Brookdale boxing
John Robertson (far right) says they don’t have a name for the new boxing gym he started at Brookdale, but he’s thinking of calling it “What’s Behind the Red Door?”(l-r:  Carol Lynn, Eleanor Murray, Bud Lauer) Photo by Jill Draper.

Brookdale resident starts boxing gym. The results will astound you.

By Jill Draper

With a slight tremor in his hand, John Robertson walks determinedly toward a black punching bag hanging from the basement ceiling at Brookdale Wornall Place senior living community. “I hate Parkinson’s!” he yells, jabbing left, right, and left again.

Robertson has suffered from the debilitating disease for 30 years, but since he took up boxing, he’s seen great improvements in speech, strength and agility.

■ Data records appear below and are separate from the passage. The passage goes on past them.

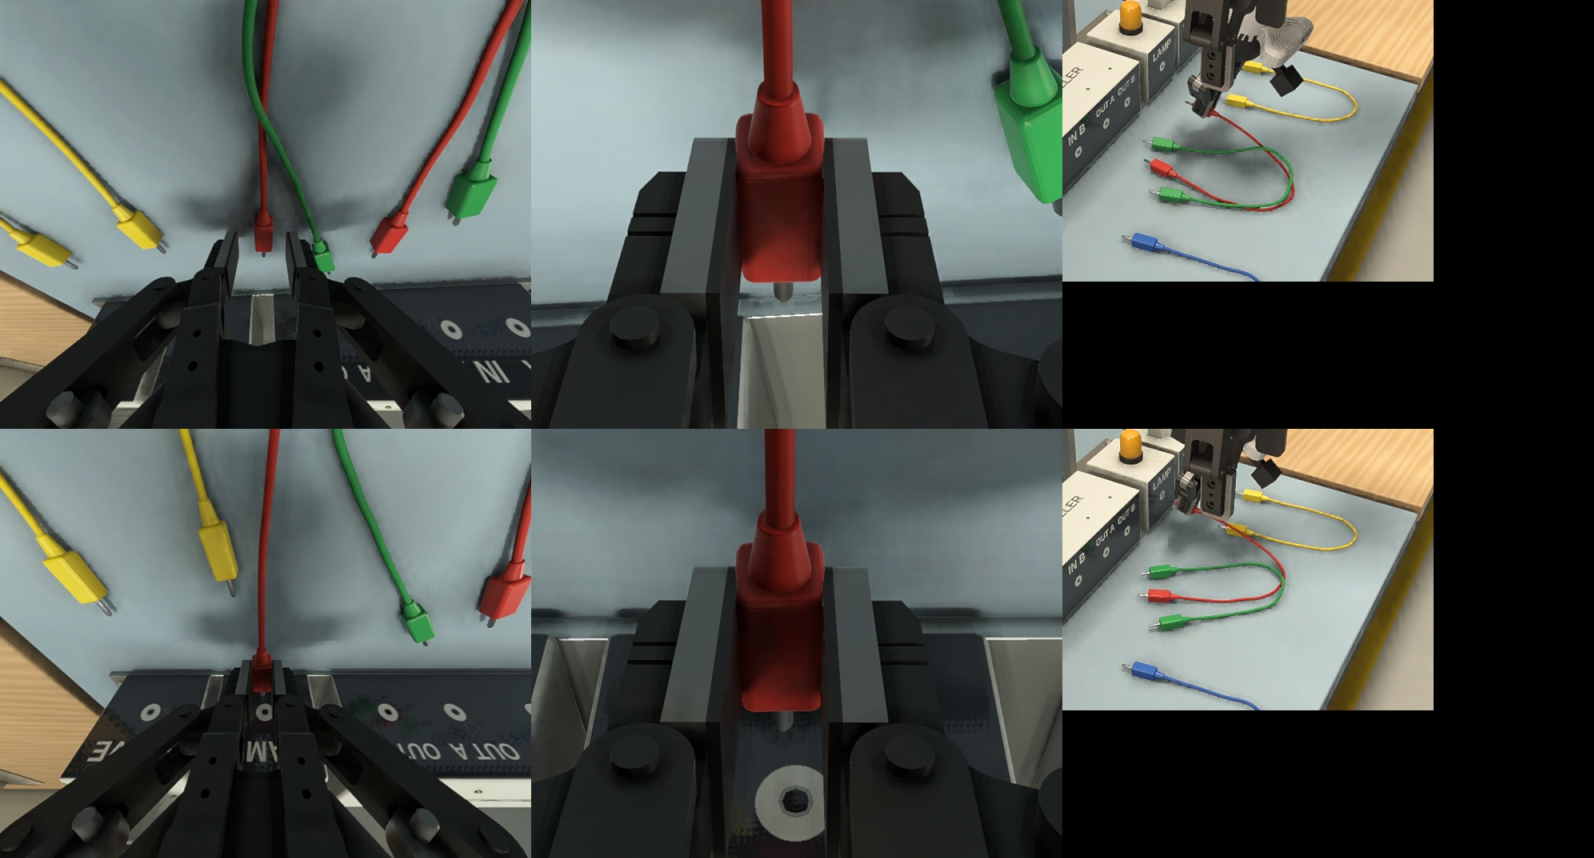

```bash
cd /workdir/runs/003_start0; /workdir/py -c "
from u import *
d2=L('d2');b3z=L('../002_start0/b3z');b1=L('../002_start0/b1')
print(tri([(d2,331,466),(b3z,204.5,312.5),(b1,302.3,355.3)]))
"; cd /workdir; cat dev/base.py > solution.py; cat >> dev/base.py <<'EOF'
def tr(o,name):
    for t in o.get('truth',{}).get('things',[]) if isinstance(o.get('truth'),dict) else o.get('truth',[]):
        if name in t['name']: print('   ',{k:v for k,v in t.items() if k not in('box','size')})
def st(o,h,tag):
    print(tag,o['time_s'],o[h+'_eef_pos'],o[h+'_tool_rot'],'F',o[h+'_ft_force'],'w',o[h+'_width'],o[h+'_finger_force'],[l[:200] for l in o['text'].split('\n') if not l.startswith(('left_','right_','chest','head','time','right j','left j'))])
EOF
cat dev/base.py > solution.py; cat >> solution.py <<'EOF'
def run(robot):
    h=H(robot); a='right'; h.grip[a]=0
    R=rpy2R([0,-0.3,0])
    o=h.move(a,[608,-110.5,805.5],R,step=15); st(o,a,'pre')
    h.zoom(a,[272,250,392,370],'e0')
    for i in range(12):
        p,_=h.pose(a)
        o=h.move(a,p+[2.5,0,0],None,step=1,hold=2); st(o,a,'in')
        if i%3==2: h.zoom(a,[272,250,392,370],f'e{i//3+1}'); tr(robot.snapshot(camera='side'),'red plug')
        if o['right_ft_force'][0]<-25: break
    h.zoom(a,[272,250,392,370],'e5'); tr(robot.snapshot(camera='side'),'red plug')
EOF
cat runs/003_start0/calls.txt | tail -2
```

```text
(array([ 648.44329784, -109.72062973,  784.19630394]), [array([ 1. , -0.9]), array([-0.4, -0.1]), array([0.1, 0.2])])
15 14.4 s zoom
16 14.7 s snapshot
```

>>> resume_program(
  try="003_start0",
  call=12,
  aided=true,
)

“I should have done it sooner, because it’s really made a difference,” he says. For example, he no longer relies on his wife to button his shirts or call the staff for assistance when he falls. “I fell down two weeks ago and I just popped right back up by myself.”

He learned about the impact boxing can have on health, especially for seniors, at a private gym he attends several times a week, and that sent him on a mission to bring the opportunity to other residents in the Brookdale community at 501 W. 107th St. First he scoped out a spot for a small gym—an old woodworking shop no longer in use. Then he gathered research, planned a presentation and scheduled a meeting with Leigh Ann Meiss, the community’s executive director.

“I thought it would be hard to get the money for this, but when I said I’d like to put in a boxing gym, she jumped up from her chair and said, ‘Great! Let’s do it,’” he recalls.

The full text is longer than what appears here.